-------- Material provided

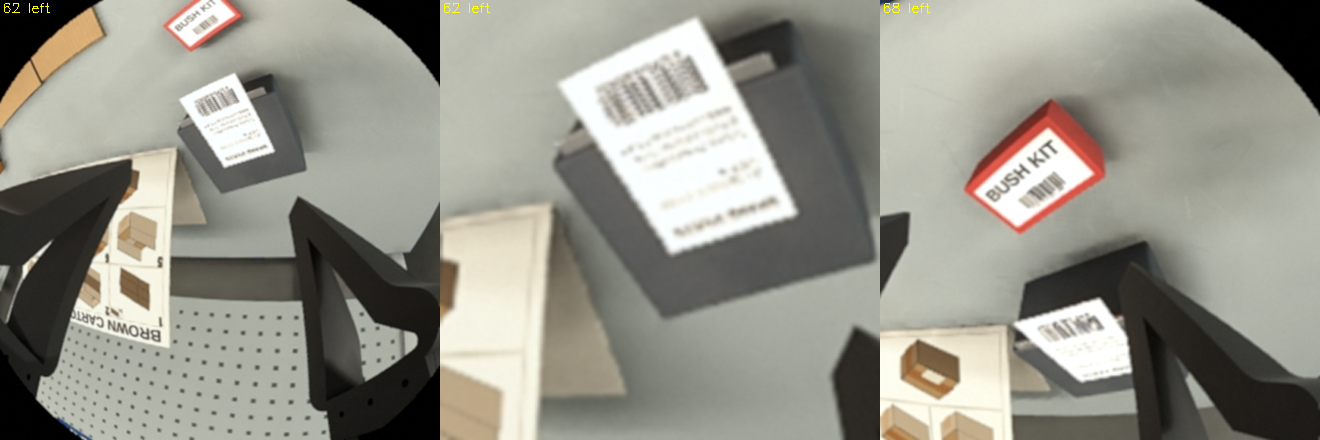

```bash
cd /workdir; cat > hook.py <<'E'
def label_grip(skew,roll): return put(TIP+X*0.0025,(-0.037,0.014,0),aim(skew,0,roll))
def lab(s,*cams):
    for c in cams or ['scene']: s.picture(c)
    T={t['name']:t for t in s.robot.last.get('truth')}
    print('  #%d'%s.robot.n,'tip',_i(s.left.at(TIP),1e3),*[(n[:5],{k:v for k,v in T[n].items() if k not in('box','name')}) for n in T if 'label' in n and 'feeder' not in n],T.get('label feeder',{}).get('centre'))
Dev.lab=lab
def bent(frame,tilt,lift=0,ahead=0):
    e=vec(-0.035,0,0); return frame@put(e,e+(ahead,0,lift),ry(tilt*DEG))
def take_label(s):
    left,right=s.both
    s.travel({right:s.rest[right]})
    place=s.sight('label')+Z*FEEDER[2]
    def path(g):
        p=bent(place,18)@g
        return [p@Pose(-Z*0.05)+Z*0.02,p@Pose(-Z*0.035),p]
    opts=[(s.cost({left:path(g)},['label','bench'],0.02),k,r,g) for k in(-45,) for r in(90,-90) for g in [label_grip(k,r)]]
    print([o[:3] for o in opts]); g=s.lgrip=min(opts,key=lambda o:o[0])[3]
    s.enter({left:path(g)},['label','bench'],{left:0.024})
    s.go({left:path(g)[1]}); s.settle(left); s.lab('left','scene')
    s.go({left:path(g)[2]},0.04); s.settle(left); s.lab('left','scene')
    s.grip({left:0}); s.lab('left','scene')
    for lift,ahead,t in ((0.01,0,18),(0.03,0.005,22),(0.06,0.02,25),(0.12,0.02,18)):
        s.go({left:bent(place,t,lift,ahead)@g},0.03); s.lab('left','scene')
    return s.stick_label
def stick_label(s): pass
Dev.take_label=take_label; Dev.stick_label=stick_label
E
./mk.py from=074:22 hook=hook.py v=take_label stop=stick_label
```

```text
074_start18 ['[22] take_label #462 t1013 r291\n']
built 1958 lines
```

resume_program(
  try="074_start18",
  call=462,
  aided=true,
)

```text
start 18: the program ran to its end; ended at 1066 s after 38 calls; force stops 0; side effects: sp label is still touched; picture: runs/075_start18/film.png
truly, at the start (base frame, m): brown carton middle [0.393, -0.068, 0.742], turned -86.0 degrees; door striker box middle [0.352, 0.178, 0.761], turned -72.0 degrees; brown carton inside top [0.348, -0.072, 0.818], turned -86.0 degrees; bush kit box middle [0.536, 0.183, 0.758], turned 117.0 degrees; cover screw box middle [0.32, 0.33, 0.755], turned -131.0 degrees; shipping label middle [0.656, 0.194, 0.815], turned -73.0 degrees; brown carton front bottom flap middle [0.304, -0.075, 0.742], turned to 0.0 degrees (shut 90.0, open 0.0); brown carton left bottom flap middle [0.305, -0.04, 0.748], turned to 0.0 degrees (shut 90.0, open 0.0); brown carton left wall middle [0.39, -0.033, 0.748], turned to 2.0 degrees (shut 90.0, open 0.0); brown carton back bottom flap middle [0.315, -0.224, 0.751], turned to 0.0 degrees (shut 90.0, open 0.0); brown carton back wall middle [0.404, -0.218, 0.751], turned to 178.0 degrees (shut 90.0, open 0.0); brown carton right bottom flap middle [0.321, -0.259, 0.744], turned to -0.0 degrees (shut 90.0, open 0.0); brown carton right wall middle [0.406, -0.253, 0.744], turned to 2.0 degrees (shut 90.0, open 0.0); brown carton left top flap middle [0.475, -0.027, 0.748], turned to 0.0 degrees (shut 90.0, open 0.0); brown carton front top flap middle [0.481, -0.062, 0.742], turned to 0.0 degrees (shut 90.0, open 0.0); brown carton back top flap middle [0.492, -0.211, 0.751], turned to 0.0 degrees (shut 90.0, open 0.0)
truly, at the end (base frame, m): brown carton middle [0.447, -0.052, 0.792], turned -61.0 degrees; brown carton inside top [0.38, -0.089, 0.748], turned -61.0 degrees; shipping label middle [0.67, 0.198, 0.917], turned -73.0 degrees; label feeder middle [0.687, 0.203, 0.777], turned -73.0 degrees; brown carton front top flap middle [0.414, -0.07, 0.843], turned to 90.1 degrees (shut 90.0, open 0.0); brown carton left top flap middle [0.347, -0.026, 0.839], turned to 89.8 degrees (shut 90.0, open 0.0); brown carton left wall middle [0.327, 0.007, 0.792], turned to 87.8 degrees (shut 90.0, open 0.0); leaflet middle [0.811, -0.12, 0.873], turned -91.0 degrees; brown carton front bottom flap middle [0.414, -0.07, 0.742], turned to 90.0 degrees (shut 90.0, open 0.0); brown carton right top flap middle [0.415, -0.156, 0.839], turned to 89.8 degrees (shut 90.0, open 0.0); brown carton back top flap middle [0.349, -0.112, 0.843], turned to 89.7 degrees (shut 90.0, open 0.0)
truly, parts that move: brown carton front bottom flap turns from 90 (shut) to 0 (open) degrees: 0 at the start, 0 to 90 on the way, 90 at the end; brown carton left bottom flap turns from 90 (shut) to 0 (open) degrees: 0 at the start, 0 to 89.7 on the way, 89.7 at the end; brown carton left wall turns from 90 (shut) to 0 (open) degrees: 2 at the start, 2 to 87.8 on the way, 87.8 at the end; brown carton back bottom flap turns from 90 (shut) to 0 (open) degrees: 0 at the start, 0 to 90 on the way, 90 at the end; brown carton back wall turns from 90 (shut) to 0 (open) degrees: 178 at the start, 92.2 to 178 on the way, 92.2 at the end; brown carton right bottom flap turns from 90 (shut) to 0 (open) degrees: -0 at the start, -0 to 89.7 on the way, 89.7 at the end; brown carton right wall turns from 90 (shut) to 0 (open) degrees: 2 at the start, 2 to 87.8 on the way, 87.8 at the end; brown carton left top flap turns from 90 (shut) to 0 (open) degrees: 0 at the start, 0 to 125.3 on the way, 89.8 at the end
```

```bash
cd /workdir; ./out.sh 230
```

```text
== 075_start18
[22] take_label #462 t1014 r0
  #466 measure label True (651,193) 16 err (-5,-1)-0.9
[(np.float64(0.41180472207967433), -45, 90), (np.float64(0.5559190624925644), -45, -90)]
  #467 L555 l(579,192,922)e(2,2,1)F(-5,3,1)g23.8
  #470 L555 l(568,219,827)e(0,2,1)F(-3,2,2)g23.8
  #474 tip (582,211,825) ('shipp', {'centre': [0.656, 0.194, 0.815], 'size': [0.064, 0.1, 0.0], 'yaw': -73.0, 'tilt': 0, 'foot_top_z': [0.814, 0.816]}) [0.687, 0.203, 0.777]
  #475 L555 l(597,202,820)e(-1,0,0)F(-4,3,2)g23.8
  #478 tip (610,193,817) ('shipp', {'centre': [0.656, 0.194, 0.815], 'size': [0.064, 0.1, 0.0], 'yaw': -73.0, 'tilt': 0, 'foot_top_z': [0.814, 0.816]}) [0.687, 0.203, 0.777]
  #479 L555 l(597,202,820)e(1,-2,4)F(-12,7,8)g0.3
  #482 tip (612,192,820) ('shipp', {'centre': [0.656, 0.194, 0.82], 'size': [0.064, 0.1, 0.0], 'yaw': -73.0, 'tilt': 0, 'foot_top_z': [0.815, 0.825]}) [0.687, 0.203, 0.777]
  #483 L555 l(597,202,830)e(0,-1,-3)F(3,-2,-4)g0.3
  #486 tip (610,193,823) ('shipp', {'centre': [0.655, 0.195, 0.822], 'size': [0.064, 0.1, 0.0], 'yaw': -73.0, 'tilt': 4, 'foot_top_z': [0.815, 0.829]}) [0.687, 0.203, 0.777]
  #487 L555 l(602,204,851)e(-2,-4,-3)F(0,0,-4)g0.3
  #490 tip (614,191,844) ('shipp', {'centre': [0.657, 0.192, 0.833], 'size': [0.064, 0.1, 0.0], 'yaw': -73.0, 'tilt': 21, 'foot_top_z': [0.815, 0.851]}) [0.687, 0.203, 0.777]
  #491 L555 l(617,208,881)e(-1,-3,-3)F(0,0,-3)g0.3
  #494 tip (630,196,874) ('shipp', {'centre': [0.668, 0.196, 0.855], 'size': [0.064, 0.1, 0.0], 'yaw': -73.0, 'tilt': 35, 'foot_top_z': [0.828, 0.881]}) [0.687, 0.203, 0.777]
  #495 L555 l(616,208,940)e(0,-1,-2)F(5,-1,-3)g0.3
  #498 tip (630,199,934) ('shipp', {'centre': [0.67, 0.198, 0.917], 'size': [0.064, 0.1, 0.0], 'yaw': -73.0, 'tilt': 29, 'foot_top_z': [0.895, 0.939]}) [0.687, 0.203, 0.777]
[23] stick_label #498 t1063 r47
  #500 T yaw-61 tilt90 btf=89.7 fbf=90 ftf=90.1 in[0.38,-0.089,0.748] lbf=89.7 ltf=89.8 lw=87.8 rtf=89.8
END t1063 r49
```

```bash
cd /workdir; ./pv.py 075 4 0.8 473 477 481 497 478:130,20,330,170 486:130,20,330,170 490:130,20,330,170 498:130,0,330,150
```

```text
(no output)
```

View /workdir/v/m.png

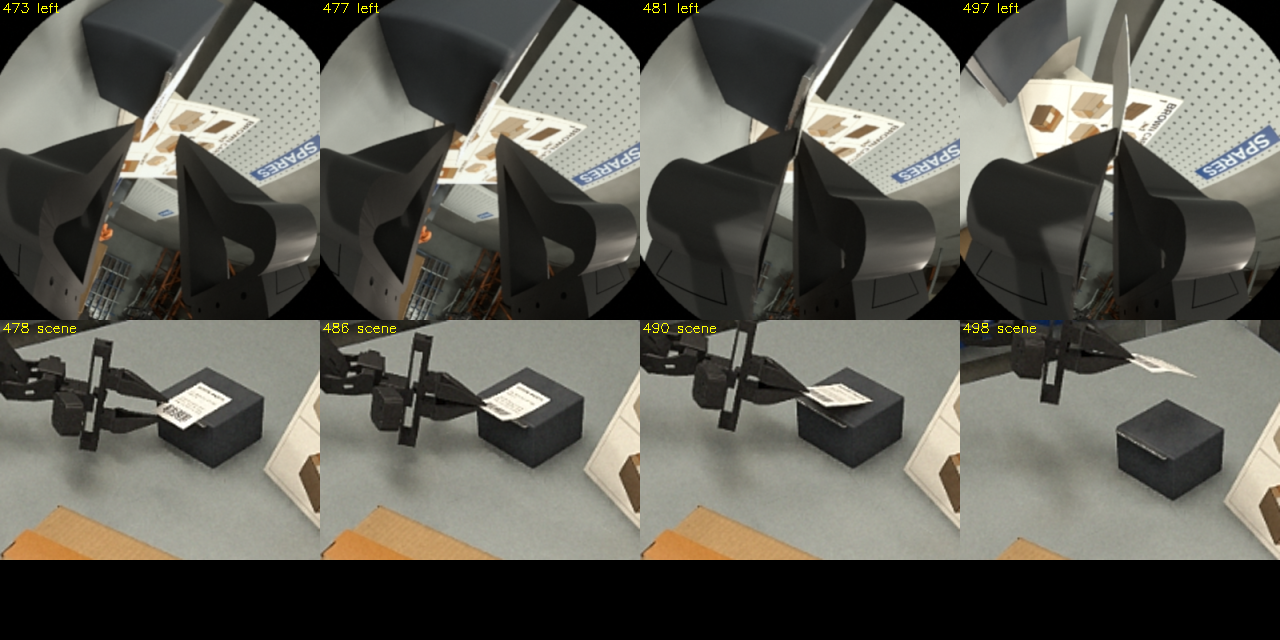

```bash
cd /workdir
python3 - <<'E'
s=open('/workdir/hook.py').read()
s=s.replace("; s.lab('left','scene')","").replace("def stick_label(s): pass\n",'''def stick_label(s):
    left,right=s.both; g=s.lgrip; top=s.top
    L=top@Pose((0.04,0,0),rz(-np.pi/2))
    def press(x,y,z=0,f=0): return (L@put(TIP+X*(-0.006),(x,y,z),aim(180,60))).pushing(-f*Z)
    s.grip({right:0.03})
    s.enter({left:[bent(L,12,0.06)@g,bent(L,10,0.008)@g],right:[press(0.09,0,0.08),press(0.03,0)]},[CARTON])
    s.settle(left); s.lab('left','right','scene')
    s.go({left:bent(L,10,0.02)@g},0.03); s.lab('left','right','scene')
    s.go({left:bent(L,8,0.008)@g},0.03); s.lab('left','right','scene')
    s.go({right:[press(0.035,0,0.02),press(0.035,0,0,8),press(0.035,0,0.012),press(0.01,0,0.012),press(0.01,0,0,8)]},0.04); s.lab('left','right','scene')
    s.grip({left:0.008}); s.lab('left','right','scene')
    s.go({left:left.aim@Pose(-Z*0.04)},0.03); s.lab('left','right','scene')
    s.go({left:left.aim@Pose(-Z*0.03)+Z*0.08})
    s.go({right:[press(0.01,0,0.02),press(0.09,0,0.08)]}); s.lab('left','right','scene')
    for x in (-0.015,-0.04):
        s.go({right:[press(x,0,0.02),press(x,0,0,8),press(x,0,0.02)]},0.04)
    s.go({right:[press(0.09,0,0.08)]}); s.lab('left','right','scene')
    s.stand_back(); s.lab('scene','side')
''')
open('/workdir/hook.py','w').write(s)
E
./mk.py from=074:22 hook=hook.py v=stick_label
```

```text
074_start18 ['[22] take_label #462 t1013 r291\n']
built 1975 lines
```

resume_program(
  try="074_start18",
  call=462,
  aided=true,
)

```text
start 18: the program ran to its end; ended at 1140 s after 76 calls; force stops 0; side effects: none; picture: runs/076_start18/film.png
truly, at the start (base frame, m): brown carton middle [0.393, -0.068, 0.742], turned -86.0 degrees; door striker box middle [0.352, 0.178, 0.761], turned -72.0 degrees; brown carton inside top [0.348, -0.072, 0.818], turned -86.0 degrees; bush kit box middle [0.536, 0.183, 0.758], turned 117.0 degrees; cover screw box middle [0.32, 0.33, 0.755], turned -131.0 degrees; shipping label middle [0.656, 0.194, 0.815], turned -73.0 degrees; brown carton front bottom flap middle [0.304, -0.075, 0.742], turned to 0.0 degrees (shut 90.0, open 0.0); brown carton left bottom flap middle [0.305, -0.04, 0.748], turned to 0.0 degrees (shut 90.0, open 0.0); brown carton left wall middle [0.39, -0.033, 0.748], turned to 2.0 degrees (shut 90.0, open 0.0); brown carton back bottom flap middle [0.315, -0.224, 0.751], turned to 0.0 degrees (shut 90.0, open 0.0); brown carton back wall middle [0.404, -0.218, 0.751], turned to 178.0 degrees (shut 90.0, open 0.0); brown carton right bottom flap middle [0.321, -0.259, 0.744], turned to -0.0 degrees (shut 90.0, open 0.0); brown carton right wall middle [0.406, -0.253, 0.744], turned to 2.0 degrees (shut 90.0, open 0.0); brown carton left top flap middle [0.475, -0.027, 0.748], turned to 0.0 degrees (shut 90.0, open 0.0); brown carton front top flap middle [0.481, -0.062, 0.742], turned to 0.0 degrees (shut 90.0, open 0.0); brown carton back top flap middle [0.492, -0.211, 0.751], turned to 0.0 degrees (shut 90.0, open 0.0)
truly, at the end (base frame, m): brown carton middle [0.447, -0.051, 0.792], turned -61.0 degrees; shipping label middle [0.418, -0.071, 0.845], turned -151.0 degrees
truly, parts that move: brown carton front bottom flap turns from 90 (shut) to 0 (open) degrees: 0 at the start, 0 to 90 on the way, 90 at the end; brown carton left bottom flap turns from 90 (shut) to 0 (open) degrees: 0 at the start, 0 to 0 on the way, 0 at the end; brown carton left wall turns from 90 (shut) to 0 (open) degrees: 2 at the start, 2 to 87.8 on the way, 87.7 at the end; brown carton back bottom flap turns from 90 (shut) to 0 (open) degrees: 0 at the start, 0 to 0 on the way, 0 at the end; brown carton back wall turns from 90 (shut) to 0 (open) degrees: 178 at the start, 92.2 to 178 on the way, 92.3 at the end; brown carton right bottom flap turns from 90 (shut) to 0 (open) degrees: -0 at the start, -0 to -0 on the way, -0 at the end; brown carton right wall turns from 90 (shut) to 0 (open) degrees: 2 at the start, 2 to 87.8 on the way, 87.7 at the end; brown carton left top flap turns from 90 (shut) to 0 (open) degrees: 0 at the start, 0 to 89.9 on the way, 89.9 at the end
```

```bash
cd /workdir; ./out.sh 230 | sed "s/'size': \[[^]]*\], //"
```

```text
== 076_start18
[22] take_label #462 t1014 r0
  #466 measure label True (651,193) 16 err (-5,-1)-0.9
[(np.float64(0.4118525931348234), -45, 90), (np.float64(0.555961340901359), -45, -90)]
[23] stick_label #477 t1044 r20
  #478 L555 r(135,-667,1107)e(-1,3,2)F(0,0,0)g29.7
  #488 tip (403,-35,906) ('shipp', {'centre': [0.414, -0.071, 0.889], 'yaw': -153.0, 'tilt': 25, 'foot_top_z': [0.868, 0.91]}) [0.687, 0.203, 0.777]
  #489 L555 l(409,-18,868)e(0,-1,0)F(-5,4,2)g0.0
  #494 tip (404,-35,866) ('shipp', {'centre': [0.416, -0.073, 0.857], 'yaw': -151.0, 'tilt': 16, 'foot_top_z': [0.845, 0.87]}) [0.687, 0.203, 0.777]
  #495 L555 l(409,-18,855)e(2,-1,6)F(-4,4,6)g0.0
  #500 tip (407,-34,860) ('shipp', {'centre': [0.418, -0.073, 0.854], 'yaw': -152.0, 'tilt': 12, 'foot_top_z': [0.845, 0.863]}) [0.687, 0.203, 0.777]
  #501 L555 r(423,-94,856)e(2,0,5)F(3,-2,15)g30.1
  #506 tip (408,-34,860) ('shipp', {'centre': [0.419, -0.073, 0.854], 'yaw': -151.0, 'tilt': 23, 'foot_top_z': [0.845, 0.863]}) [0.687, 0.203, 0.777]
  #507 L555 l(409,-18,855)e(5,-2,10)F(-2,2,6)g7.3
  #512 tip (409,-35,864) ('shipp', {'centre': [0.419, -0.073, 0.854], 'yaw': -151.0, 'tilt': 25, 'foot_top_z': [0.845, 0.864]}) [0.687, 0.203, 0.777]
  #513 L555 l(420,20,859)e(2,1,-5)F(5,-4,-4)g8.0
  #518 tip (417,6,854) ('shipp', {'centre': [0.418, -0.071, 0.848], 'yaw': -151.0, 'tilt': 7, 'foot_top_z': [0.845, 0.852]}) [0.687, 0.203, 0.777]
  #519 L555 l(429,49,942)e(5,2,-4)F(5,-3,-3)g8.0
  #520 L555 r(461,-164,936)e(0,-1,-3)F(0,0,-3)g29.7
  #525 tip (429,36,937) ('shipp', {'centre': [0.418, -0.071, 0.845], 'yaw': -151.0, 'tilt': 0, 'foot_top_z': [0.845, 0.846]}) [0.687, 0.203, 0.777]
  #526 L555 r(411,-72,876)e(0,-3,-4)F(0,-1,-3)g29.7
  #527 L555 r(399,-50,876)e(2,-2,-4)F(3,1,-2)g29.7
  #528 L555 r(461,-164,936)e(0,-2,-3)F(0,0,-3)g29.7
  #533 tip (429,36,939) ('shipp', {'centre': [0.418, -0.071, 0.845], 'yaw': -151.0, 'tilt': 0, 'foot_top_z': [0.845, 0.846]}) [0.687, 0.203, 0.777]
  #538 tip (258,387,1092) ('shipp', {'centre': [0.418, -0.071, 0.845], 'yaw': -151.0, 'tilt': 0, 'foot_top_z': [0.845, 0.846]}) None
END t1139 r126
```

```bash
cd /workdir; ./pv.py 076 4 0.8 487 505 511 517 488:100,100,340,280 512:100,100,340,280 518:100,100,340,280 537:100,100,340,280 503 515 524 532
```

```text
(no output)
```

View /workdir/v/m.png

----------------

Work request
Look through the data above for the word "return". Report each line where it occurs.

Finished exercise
def label_grip(skew,roll): return put(TIP+X*0.0025,(-0.037,0.014,0),aim(skew,0,roll))
    e=vec(-0.035,0,0); return frame@put(e,e+(ahead,0,lift),ry(tilt*DEG))
        return [p@Pose(-Z*0.05)+Z*0.02,p@Pose(-Z*0.035),p]
    return s.stick_label
    def press(x,y,z=0,f=0): return (L@put(TIP+X*(-0.006),(x,y,z),aim(180,60))).pushing(-f*Z)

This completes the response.